I Comet is Coming sono la terza anima di Shabaka, quella invece contemporanea ed elettronica, l’unico dei tre progetti in cui lui non figura come frontman, anzi è l’ultimo arrivato nel trio e lo si vede da come si comporta sul palco del Santeria di Milano, in uno dei due concerti italiani organizzati dal Jazz: Re Found dopo l’uscita a marzo di Trust In The Lifeforce of The Deep Mistery. Il leader del gruppo, quello al centro della scena, è Dan “Danalogue” Leavers: è lui che, sovrapponendo i suoi synth ed i bassi alla batteria di Max Hallett, crea il peculiare punto di incontro tra rock psichedelico, nu jazz e un’attitudine particolarmente tamarra, quasi techno, palesata fin dalla canottiera da raver in botta con cui si presenta sul palco. Leavers è anche quello che prende il microfono per parlare nelle due brevi interruzioni in mezzo all’esibizione agonistica dei Comet is Coming per ricordarci, tra un sermone allucinato e un altro sui “confini che esistono solo nella nostra testa” e un altro sull’unità tra esseri umani, che la Brexit fa schifo anche a loro, nel caso avessimo avuto dei dubbi. Shabaka sta sul lato, defilato e sorridente, con uno spazio di qualche chilometro tra gli incisivi che fa subito simpatia, nonostante la forza bruta che spara dentro il sax. Non è qui per lo spoken word politico caratteristico di alcuni pezzi dei Sons Of Kemet, ma solo per fare sviaggiare il pubblico che affolla la venue di Milano con i suoi assoli sopra basi sintetiche e pulsanti, e soprattutto con temi epici che entrano nella testa dopo pochi secondi di ascolto, come quelli di Summon The Fire e Birth Of Creation, dall’ultimo album.

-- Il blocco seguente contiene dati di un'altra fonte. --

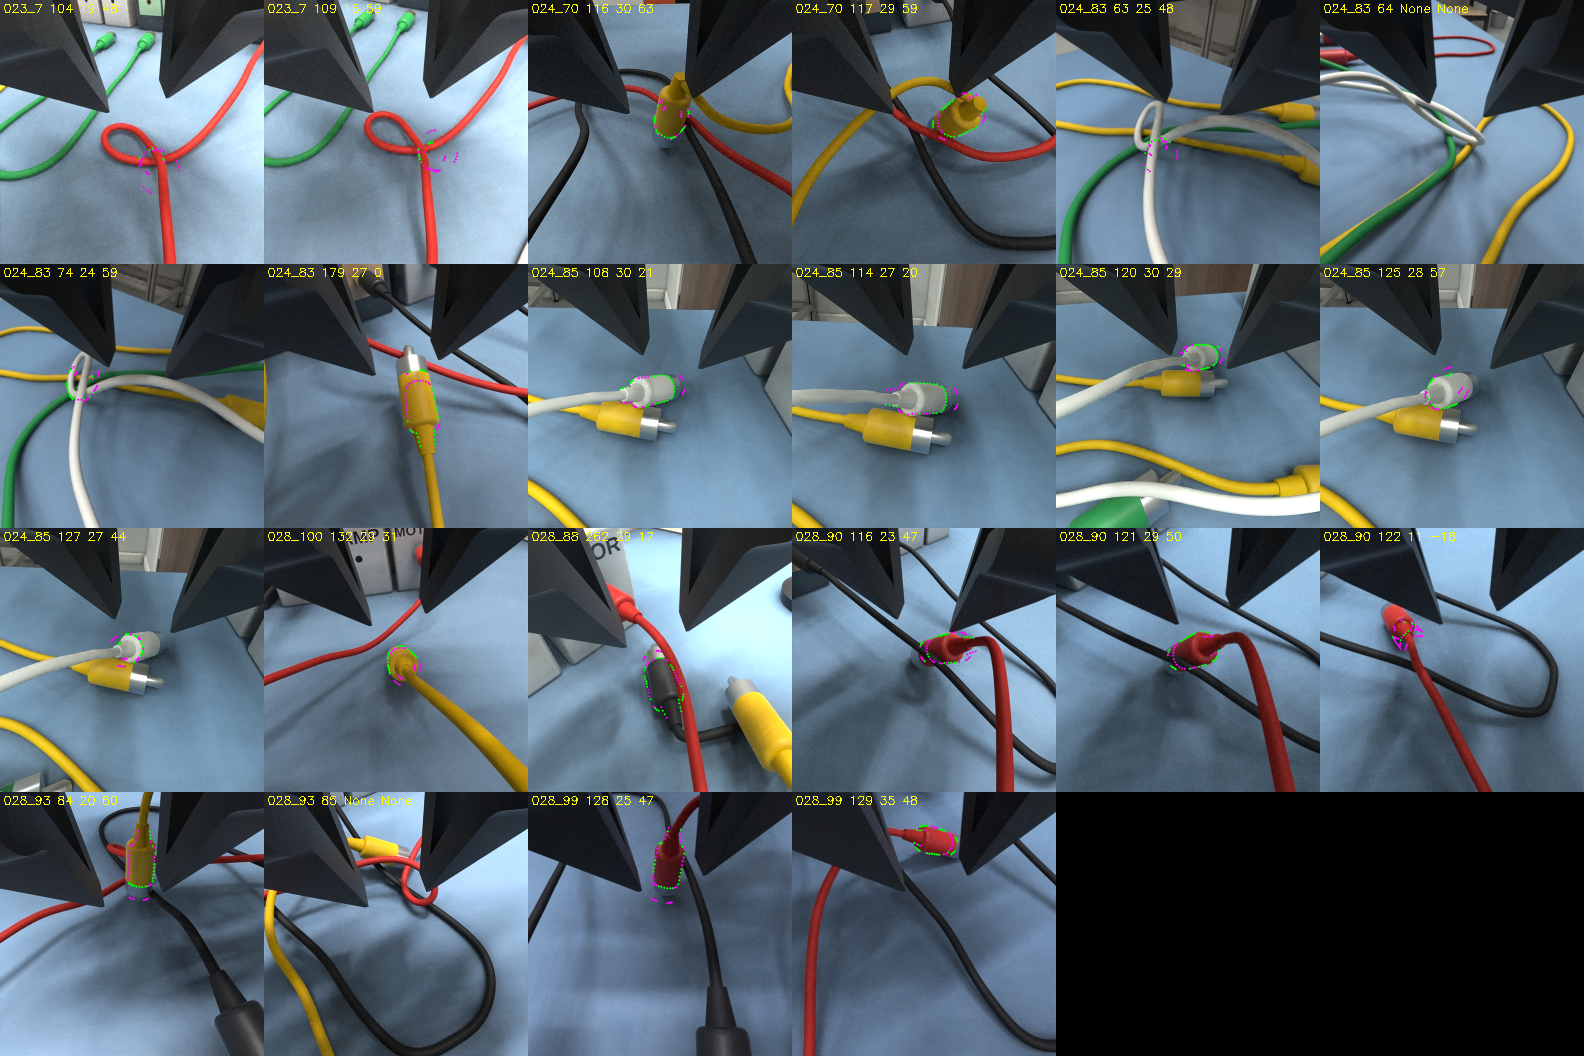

Di esibizione agonistica si parlava non a caso, perché i tre inglesi si concedono solo due break tecnici in un’ora e mezza di live tiratissimo che affatica in primis, e non certo per noia, gli spettatori. E’ jazz sotto MDMA (forse nel vero senso della parola, a giudicare dalle facce di Danalogue), improvvisazione a suon di anfetamine più vicina ad una discoteca che al conservatorio, e provare a starci dietro da sotto il palco è un’esperienza che sfianca facendoti uscire realmente provato, come se un po’ avessi suonato anche tu. Dopo aver presentato nella quasi totalità l’ultimo album e alcuni estratti dall’altrettanto valido (se non di più, per alcuni) Channel The Spirit del 2016, i Comet is Coming si solo lanciati in più di mezz’ora di jam psichedelica letteralmente senza sosta, una di quelle rare performance musicali così evocative che se distrattamente chiudi gli occhi per qualche secondo vedi la vita che ti passa davanti, lo spirito dei tuoi antenati, il futuro, l’arcobaleno e tutto prende senso per qualche minuto, come sotto l’effetto dell’ipnosi di un medium. Poi finisce il live torni ad essere il solito stronzo che fuma fuori dal Santeria in Viale Toscana, ma ne è valsa la pena, no?

Se i molteplici progetti di Shabaka Hutchings stanno ispirando, come sembra, una nuova generazione di musicisti jazz britannici e non solo (vedesi il gruppo in apertura, i milanesi Studio Murena: bravi!) ben venga, abbiamo bisogno di altre sedute spiritiche.